A Little of This, A Little of That

“A recipe has no soul. You, as the cook, must bring soul to the recipe.”—Thomas Keller

As the temperatures drop (That is going to happen, right? Summer is going to end? Eventually?), my thoughts turn to comfort food. Something to keep my belly warm and satisfied. Many dishes from my childhood fall under the umbrella of “comfort food,” but one I keep returning to is my grandmother’s cornbread.

There was almost always a pan of cornbread to be found at Grandmother’s house. If it wasn’t just out of the oven and sitting on the stove to cool, it was already sliced and stored in individual, foldover sandwich bags on the counter ready for someone to grab and add to their meal, or have as a snack.
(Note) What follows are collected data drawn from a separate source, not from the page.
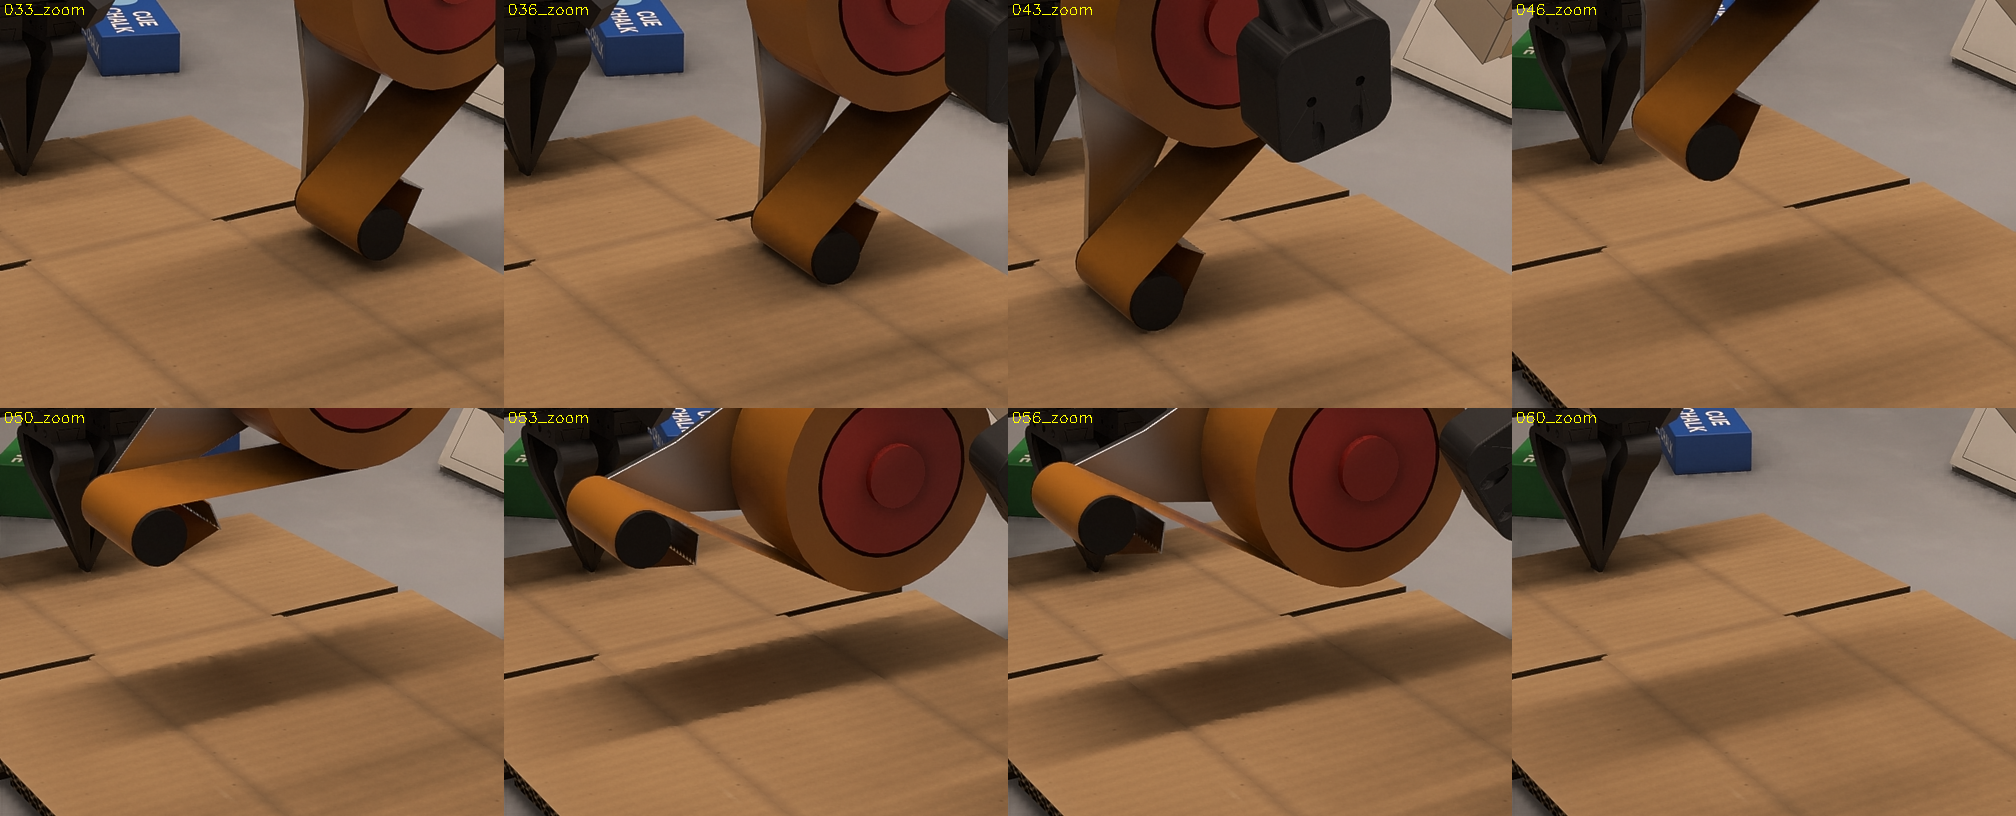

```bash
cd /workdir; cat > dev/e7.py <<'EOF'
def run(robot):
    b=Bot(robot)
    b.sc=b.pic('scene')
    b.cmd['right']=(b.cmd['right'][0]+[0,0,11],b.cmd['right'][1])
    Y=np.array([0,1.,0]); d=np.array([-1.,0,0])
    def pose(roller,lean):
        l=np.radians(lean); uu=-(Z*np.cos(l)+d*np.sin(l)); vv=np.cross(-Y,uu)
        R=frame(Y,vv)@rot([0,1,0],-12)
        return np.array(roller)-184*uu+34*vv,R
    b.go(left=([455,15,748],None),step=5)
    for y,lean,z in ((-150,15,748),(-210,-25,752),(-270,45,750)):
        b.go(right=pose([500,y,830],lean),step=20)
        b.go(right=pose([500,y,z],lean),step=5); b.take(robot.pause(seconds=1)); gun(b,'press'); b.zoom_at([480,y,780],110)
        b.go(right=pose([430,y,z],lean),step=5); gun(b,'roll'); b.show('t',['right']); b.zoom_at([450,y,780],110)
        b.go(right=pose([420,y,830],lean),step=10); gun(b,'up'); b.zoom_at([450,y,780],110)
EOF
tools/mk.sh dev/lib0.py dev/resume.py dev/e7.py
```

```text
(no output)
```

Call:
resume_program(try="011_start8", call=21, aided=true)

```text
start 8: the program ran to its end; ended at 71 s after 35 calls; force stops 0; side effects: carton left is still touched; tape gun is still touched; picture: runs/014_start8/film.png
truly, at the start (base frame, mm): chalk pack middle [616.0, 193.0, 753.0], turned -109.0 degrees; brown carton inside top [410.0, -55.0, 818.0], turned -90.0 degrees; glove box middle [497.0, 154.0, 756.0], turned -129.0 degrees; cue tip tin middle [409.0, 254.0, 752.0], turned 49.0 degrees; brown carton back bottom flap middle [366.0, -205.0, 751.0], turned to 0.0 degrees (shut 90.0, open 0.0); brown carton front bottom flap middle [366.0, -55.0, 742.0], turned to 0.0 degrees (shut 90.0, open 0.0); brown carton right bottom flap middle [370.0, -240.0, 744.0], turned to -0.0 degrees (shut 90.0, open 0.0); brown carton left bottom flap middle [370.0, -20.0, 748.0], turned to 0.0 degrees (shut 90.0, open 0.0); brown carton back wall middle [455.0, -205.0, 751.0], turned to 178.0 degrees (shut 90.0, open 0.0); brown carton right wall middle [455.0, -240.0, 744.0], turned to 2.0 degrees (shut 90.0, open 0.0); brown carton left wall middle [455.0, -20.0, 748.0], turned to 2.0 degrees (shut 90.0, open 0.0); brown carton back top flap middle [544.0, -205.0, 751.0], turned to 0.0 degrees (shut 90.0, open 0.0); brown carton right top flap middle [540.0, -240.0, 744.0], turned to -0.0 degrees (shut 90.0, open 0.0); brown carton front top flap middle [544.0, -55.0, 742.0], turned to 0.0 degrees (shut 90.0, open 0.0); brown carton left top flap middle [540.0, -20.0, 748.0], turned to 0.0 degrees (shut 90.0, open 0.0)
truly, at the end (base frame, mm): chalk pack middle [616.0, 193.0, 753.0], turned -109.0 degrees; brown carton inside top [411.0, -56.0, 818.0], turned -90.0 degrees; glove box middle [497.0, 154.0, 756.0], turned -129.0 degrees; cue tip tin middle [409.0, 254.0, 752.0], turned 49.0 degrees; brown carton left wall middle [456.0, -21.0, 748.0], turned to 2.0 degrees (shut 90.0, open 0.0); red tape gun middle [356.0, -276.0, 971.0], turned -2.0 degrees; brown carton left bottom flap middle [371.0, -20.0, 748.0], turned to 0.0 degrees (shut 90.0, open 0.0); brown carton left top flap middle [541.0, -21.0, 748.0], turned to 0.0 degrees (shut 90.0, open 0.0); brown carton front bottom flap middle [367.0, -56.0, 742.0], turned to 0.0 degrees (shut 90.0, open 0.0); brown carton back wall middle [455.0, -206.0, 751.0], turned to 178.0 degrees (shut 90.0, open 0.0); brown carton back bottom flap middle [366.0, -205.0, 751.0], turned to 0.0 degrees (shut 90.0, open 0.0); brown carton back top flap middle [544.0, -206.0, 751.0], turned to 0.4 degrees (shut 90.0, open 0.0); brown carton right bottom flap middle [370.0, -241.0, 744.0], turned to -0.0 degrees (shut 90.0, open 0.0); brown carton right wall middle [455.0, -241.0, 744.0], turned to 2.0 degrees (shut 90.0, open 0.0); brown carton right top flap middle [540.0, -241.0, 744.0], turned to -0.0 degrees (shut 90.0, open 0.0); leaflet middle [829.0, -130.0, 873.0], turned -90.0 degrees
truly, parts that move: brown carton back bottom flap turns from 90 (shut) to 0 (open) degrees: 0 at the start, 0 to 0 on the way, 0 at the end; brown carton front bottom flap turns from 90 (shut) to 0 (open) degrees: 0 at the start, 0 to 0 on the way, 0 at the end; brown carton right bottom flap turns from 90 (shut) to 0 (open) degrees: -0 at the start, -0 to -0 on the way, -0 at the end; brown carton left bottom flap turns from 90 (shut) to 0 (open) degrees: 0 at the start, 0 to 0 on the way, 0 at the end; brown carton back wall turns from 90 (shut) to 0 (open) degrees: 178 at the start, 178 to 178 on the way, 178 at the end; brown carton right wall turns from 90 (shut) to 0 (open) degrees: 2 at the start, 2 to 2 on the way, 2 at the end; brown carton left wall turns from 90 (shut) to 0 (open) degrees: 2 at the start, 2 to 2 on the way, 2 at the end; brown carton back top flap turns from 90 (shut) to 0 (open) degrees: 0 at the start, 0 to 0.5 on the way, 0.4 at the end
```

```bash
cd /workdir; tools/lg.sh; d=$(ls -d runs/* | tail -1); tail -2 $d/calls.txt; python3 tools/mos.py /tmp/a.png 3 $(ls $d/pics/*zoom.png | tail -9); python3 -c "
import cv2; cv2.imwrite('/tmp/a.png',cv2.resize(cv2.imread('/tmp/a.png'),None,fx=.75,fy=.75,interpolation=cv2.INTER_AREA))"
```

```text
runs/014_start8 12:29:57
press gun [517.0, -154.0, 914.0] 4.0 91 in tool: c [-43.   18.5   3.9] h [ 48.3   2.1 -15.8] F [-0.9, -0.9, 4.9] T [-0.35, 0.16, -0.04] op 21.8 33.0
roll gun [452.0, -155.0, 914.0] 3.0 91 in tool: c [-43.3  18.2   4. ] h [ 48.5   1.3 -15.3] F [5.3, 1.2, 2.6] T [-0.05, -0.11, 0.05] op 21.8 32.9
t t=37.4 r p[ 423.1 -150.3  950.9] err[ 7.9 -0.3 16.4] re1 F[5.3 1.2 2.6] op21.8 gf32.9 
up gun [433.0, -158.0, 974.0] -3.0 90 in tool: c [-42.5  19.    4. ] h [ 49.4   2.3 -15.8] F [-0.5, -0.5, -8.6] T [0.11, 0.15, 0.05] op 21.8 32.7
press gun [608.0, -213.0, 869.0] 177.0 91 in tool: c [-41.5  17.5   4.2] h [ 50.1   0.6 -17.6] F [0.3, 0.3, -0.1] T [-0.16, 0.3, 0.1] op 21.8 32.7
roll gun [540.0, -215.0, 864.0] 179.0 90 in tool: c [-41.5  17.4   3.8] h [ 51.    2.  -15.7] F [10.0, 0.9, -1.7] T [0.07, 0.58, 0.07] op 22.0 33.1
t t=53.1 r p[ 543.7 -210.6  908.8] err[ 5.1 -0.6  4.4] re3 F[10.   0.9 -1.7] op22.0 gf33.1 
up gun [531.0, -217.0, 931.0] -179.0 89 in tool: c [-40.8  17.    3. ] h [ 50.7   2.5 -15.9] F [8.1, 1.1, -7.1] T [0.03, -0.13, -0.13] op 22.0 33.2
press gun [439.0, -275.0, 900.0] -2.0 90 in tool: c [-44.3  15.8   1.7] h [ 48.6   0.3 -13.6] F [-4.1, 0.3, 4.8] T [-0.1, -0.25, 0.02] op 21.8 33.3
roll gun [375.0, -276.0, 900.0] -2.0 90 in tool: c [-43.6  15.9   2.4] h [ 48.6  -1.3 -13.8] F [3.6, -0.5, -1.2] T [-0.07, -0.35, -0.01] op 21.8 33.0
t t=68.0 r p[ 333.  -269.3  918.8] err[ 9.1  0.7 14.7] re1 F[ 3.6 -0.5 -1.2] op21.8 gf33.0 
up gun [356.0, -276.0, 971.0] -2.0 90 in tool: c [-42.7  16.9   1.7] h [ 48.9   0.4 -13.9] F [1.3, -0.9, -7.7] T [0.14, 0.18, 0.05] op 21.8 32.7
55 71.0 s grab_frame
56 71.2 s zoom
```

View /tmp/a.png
To this day, it is not unusual for me to find myself sitting at the wooden table that is situated in the center of my grandmother’s kitchen, eating a slice of cornbread as she pads around the small space, offering up every foodstuff she has at her disposal.

“You hungry? Let me warm up some of these beans for you. How about some vegetable soup? Can I slice up a tomato for you? They’re real good with some salt. Just right. Mary brought me a cake yesterday, let’s have us a little bite of it. It’ll be good with some coffee. I’ll put a pot on. I bet those girls will want a Little Debbie. Let me get ‘em down for you.”

 Y’all, my grandmother has a whole cabinet of just Little Debbies. My memories and thoughts about that cabinet could be a story all on its own. Maybe one day I’ll get around to telling it. For now, suffice it to say that my grandmother, at 90 years old, has a heart of gold and a focused, solitary purpose to feed her people, through their bellies and their souls.

“Sit down!” I say. “I’m really not even hungry, I just want to visit for a minute.”

 The kids basically have their entire upper bodies in the Little Debbie cabinet, and I’m hoping they’re going to choose something that I’ll want a teeny bite of and can later pretend I didn’t actually ingest. I’m still not hungry, but we all know that hunger is not a prerequisite for what is arguably America’s best snack cake.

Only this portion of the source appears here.